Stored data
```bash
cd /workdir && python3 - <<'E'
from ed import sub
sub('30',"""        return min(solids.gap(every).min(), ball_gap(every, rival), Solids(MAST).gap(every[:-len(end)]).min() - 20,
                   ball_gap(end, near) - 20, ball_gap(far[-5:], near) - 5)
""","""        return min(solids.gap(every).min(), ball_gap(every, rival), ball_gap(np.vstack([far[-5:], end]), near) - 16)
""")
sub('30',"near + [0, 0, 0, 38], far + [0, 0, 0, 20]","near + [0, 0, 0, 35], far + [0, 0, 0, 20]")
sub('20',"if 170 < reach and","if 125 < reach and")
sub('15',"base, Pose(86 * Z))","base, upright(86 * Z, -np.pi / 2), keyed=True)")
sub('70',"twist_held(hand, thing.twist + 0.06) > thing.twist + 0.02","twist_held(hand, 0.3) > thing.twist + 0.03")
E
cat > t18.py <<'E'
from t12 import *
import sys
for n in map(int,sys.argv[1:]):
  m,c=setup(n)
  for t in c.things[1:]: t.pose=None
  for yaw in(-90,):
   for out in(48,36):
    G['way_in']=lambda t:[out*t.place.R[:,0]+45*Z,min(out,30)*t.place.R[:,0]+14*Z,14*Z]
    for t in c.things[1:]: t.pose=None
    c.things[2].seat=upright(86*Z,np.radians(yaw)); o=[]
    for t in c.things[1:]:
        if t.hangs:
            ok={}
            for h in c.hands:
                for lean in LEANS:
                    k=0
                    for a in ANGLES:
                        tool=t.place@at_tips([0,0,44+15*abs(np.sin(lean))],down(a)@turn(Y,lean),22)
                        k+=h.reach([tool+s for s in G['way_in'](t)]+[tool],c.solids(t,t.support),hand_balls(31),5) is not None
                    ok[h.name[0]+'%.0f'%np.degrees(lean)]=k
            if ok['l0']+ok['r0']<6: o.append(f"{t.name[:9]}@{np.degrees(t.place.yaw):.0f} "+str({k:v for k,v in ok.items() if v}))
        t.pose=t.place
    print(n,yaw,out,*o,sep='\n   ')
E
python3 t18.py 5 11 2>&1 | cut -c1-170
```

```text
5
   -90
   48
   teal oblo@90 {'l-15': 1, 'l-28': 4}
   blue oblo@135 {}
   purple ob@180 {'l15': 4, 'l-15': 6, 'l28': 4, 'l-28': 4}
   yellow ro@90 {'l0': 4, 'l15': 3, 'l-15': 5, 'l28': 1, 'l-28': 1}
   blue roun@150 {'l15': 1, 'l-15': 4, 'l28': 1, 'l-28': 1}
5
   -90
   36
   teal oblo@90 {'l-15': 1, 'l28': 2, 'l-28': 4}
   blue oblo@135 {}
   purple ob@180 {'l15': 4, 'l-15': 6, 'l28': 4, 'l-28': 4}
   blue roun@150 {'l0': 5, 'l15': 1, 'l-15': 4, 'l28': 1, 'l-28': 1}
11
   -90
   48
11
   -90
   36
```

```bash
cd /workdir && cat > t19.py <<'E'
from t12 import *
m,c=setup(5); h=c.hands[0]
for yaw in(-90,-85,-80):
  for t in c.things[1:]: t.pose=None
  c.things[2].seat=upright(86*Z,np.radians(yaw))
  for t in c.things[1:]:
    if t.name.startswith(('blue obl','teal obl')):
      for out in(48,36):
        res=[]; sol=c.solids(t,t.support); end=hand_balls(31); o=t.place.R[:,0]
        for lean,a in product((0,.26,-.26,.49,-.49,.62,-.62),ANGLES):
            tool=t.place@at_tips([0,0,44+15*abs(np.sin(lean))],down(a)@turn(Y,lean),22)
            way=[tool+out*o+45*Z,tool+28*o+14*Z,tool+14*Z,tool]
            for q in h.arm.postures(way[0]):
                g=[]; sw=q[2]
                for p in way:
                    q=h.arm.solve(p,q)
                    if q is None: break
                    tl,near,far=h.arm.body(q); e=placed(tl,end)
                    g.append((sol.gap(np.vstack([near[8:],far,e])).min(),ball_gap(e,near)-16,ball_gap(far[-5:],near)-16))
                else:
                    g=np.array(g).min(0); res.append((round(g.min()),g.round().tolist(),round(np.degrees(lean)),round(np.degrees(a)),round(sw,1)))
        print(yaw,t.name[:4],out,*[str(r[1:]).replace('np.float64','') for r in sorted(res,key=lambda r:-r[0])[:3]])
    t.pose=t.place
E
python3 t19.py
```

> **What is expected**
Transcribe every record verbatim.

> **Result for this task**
```bash
cd /workdir && python3 - <<'E'
from ed import sub
sub('30',"""        return min(solids.gap(every).min(), ball_gap(every, rival), Solids(MAST).gap(every[:-len(end)]).min() - 20,
                   ball_gap(end, near) - 20, ball_gap(far[-5:], near) - 5)
""","""        return min(solids.gap(every).min(), ball_gap(every, rival), ball_gap(np.vstack([far[-5:], end]), near) - 16)
""")
sub('30',"near + [0, 0, 0, 38], far + [0, 0, 0, 20]","near + [0, 0, 0, 35], far + [0, 0, 0, 20]")
sub('20',"if 170 < reach and","if 125 < reach and")
sub('15',"base, Pose(86 * Z))","base, upright(86 * Z, -np.pi / 2), keyed=True)")
sub('70',"twist_held(hand, thing.twist + 0.06) > thing.twist + 0.02","twist_held(hand, 0.3) > thing.twist + 0.03")
E
cat > t18.py <<'E'
from t12 import *
import sys
for n in map(int,sys.argv[1:]):
  m,c=setup(n)
  for t in c.things[1:]: t.pose=None
  for yaw in(-90,):
   for out in(48,36):
    G['way_in']=lambda t:[out*t.place.R[:,0]+45*Z,min(out,30)*t.place.R[:,0]+14*Z,14*Z]
    for t in c.things[1:]: t.pose=None
    c.things[2].seat=upright(86*Z,np.radians(yaw)); o=[]
    for t in c.things[1:]:
        if t.hangs:
            ok={}
            for h in c.hands:
                for lean in LEANS:
                    k=0
                    for a in ANGLES:
                        tool=t.place@at_tips([0,0,44+15*abs(np.sin(lean))],down(a)@turn(Y,lean),22)
                        k+=h.reach([tool+s for s in G['way_in'](t)]+[tool],c.solids(t,t.support),hand_balls(31),5) is not None
                    ok[h.name[0]+'%.0f'%np.degrees(lean)]=k
            if ok['l0']+ok['r0']<6: o.append(f"{t.name[:9]}@{np.degrees(t.place.yaw):.0f} "+str({k:v for k,v in ok.items() if v}))
        t.pose=t.place
    print(n,yaw,out,*o,sep='\n   ')
E
python3 t18.py 5 11 2>&1 | cut -c1-170
```

```text
5
   -90
   48
   teal oblo@90 {'l-15': 1, 'l-28': 4}
   blue oblo@135 {}
   purple ob@180 {'l15': 4, 'l-15': 6, 'l28': 4, 'l-28': 4}
   yellow ro@90 {'l0': 4, 'l15': 3, 'l-15': 5, 'l28': 1, 'l-28': 1}
   blue roun@150 {'l15': 1, 'l-15': 4, 'l28': 1, 'l-28': 1}
5
   -90
   36
   teal oblo@90 {'l-15': 1, 'l28': 2, 'l-28': 4}
   blue oblo@135 {}
   purple ob@180 {'l15': 4, 'l-15': 6, 'l28': 4, 'l-28': 4}
   blue roun@150 {'l0': 5, 'l15': 1, 'l-15': 4, 'l28': 1, 'l-28': 1}
11
   -90
   48
11
   -90
   36
```

```bash
cd /workdir && cat > t19.py <<'E'
from t12 import *
m,c=setup(5); h=c.hands[0]
for yaw in(-90,-85,-80):
  for t in c.things[1:]: t.pose=None
  c.things[2].seat=upright(86*Z,np.radians(yaw))
  for t in c.things[1:]:
    if t.name.startswith(('blue obl','teal obl')):
      for out in(48,36):
        res=[]; sol=c.solids(t,t.support); end=hand_balls(31); o=t.place.R[:,0]
        for lean,a in product((0,.26,-.26,.49,-.49,.62,-.62),ANGLES):
            tool=t.place@at_tips([0,0,44+15*abs(np.sin(lean))],down(a)@turn(Y,lean),22)
            way=[tool+out*o+45*Z,tool+28*o+14*Z,tool+14*Z,tool]
            for q in h.arm.postures(way[0]):
                g=[]; sw=q[2]
                for p in way:
                    q=h.arm.solve(p,q)
                    if q is None: break
                    tl,near,far=h.arm.body(q); e=placed(tl,end)
                    g.append((sol.gap(np.vstack([near[8:],far,e])).min(),ball_gap(e,near)-16,ball_gap(far[-5:],near)-16))
                else:
                    g=np.array(g).min(0); res.append((round(g.min()),g.round().tolist(),round(np.degrees(lean)),round(np.degrees(a)),round(sw,1)))
        print(yaw,t.name[:4],out,*[str(r[1:]).replace('np.float64','') for r in sorted(res,key=lambda r:-r[0])[:3]])
    t.pose=t.place
E
python3 t19.py
```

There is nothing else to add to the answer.